PayPal sued for negligence in data breach that affected 35,000 users

News
Mar 06, 20233 mins
Data BreachLegal

Alleged data breach victims have sued PayPal in federal court for failing to safeguard their personal data, and are asking for class-action certification.

Networking cables viewed through a magnifying lens reveal a data breach.
Credit: AndreyPopov / Getty Images

A pending class action lawsuit accuses online payments giant PayPal of failing to adequately safeguard the personal information of its users, leaving them vulnerable to identity theft and related ills at the hands of the unidentified perpetrators of a data breach that occurred late last year.

Nearly 35,000 people were affected by the cyberattack, which used previously compromised usernames and passwords to gain access to PayPal’s systems. PayPal’s notice to users whose personal information was compromised indicated that the company first learned of the attack just before the holidays in 2022, and that the attack was eventually determined to have happened between December 6 and December 8.
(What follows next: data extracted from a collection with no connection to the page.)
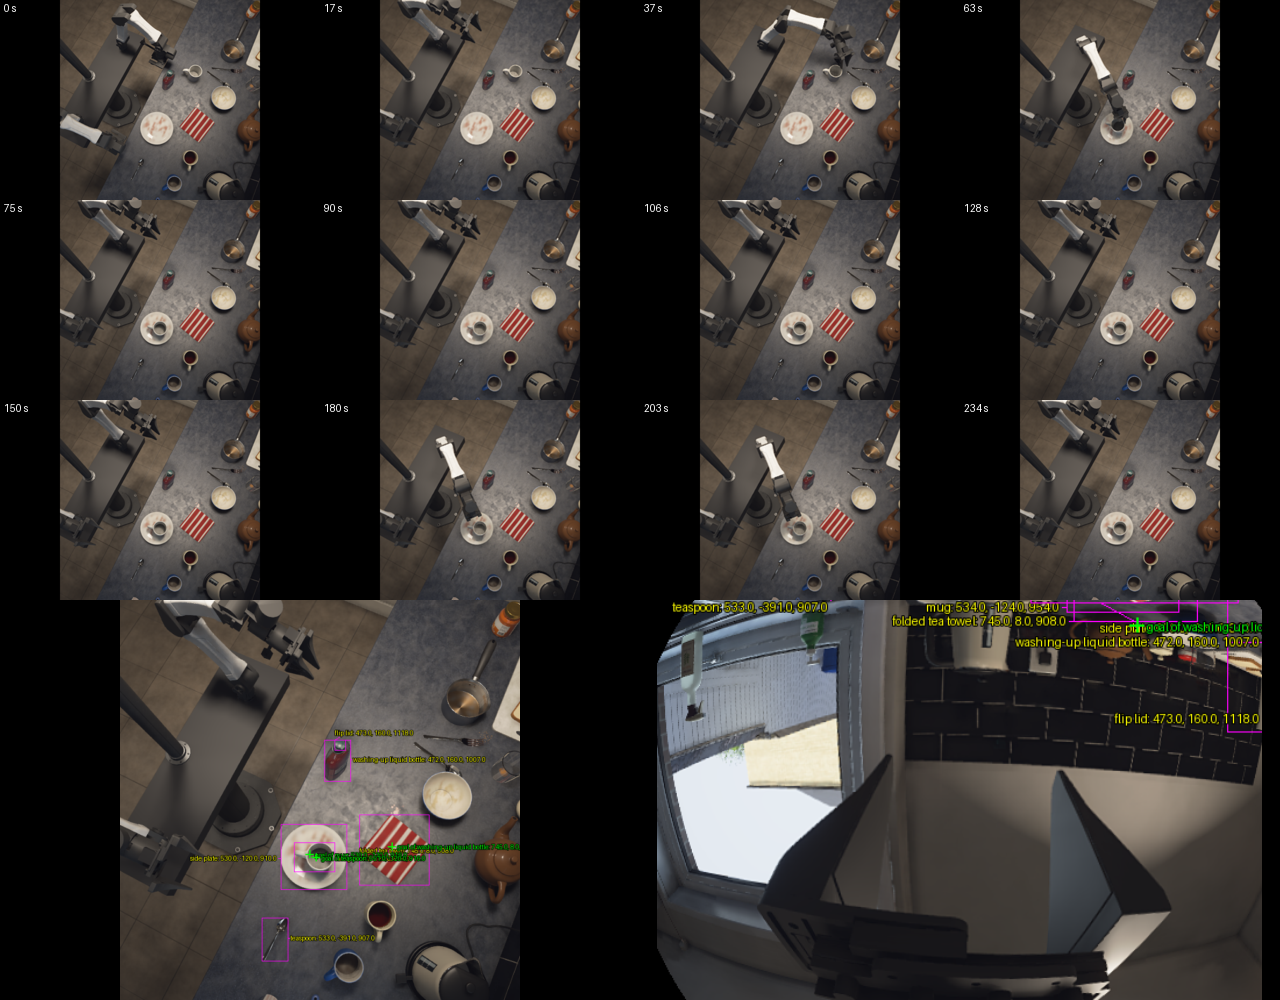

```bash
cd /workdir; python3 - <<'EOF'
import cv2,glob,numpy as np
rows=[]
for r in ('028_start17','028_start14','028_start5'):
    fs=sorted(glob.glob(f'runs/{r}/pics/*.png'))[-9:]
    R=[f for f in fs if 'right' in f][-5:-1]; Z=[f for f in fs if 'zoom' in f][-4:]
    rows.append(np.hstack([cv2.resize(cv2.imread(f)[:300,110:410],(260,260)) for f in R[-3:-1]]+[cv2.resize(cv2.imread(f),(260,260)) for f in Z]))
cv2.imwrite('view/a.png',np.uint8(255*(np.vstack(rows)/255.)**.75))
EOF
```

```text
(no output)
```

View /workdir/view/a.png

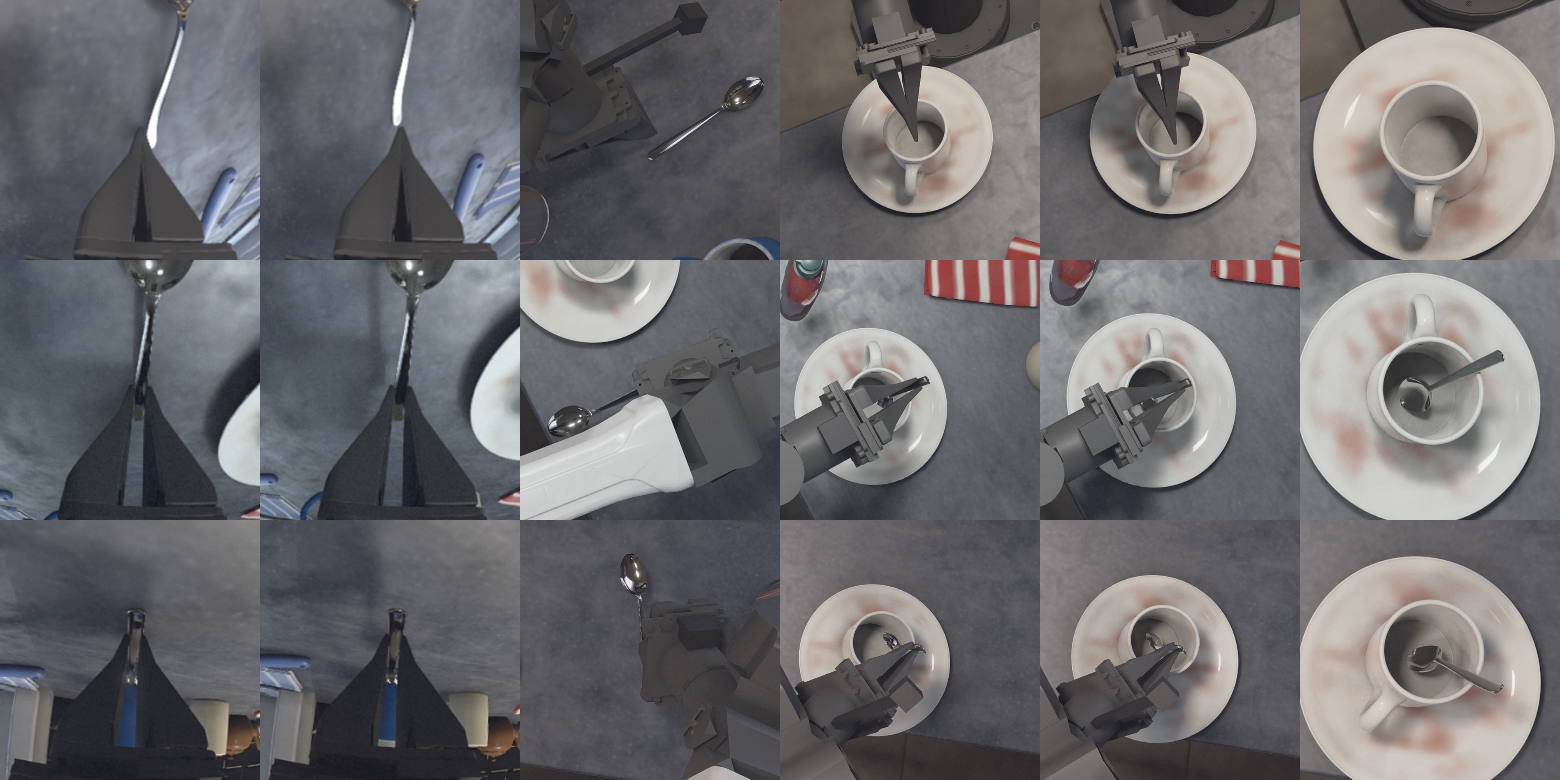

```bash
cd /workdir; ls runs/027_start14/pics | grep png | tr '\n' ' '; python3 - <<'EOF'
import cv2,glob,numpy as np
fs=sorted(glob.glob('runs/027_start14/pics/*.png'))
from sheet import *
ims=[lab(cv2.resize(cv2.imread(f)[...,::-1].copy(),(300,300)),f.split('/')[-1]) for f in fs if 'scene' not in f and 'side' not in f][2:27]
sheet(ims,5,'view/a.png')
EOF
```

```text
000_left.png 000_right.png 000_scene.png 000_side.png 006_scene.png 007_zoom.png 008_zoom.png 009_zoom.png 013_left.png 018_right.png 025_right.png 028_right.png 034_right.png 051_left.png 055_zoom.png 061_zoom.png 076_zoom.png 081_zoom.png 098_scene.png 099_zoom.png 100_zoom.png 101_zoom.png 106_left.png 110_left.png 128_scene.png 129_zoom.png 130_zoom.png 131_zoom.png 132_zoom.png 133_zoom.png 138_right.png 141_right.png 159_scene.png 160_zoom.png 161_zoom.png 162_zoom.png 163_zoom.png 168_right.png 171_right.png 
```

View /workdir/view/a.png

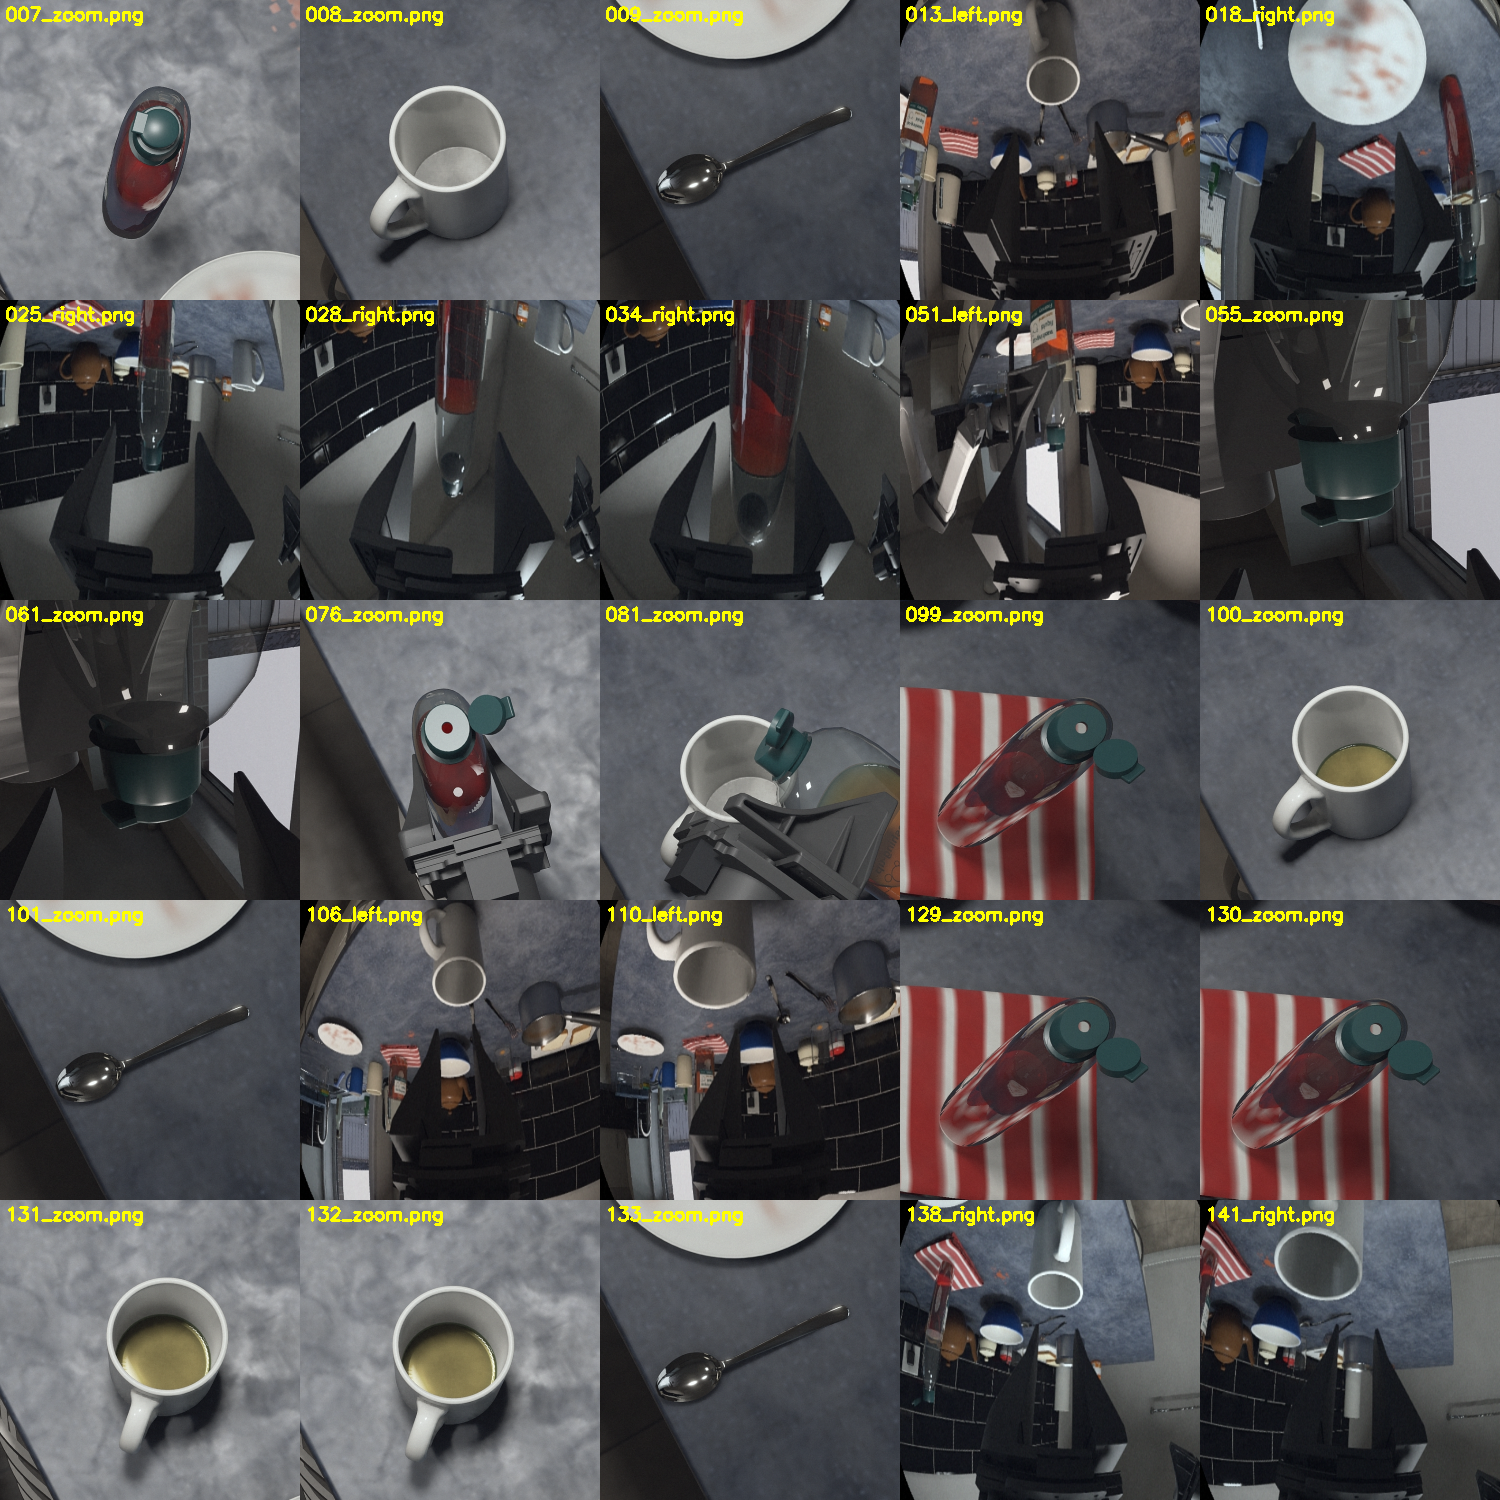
The notice was sent out January 19, and said that there was “no evidence” that the compromised logins were taken from PayPal’s systems. Rather, it’s likely that username and password data gleaned from other cyberattacks were used to attempt to log in to PayPal accounts, which succeeded in some cases where users recycled their passwords.

Lawsuit says PayPal failed to comply with FTC guidelines

The plaintiffs in the civil suit, one of whom is from Texas and the other from Nebraska, accuse PayPal of failing to comply with FTC guidelines for data protection, essentially saying that the company was negligent in its protection of consumer data. The suit was filed last week in the Northern District of California.

The complaint levels nine individual charges at PayPal, accusing the company of unjust enrichment, violating multiple state consumer protection laws, breach of contract, negligence and negligence per se. (The last means, in essence, that the company breached a duty of care imposed on it by a specific law, rather than a more general legal duty of care required for a standard negligence claim.) These allegations are based on a wide variety of asserted facts, and the complaint accused PayPal of failing to adhere to a host of different NIST Cybersecurity Frameworks.

The plaintiffs said that they had suffered a number of harms as a result of PayPal’s alleged negligence, including being “forced to expend time dealing with the effects of the [d]ata [b]reach,” exposure to a sharply increased risk of fraud and identity theft, and incurring substantial costs for credit monitoring and associated services. They’ve also asked the judge to certify the suit as a class action, given the large number of alleged victims and the impracticality of naming them all as parties to the suit.

The suit asks for an unspecified amount of monetary damages for violating the various consumer protection laws and as equitable relief, funding for lifetime credit monitoring and identity theft insurance, and more. That’s in-line with recent legal opinion on data breach-related lawsuits, which have been met with mixed responses from US courts.

According to Robert Dillard, a legal analyst for Bloomberg Law, claims for losses in data breach incidents faced an “uneven path” forward in federal courts last year.

“2023 will almost certainly see plaintiffs and their lawyers use creative arguments to pursue relief under common-law claims,” he wrote in a November analysis. “However, the chances of success for those claims will be extremely dependent on the facts of each case as they come before a court system that has shown skepticism.”